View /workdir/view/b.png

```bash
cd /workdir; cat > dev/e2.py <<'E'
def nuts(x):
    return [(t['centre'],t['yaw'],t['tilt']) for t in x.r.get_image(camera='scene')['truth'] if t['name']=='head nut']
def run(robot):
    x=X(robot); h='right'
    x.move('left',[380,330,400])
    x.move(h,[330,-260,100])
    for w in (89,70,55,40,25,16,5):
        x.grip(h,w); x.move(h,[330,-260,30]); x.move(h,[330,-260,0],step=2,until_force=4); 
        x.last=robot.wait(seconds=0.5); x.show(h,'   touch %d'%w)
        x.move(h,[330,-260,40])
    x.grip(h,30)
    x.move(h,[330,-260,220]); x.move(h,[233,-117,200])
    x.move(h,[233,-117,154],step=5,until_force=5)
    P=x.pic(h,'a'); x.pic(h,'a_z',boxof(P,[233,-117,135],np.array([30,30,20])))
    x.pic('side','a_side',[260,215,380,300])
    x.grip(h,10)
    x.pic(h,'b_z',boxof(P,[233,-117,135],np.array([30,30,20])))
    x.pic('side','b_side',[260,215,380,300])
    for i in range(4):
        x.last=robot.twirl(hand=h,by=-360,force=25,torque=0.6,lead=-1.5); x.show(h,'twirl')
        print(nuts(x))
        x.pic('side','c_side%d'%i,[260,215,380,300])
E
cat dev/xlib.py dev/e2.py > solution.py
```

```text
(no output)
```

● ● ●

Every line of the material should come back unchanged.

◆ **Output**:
View /workdir/view/b.png

```bash
cd /workdir; cat > dev/e2.py <<'E'
def nuts(x):
    return [(t['centre'],t['yaw'],t['tilt']) for t in x.r.get_image(camera='scene')['truth'] if t['name']=='head nut']
def run(robot):
    x=X(robot); h='right'
    x.move('left',[380,330,400])
    x.move(h,[330,-260,100])
    for w in (89,70,55,40,25,16,5):
        x.grip(h,w); x.move(h,[330,-260,30]); x.move(h,[330,-260,0],step=2,until_force=4); 
        x.last=robot.wait(seconds=0.5); x.show(h,'   touch %d'%w)
        x.move(h,[330,-260,40])
    x.grip(h,30)
    x.move(h,[330,-260,220]); x.move(h,[233,-117,200])
    x.move(h,[233,-117,154],step=5,until_force=5)
    P=x.pic(h,'a'); x.pic(h,'a_z',boxof(P,[233,-117,135],np.array([30,30,20])))
    x.pic('side','a_side',[260,215,380,300])
    x.grip(h,10)
    x.pic(h,'b_z',boxof(P,[233,-117,135],np.array([30,30,20])))
    x.pic('side','b_side',[260,215,380,300])
    for i in range(4):
        x.last=robot.twirl(hand=h,by=-360,force=25,torque=0.6,lead=-1.5); x.show(h,'twirl')
        print(nuts(x))
        x.pic('side','c_side%d'%i,[260,215,380,300])
E
cat dev/xlib.py dev/e2.py > solution.py
```

```text
(no output)
```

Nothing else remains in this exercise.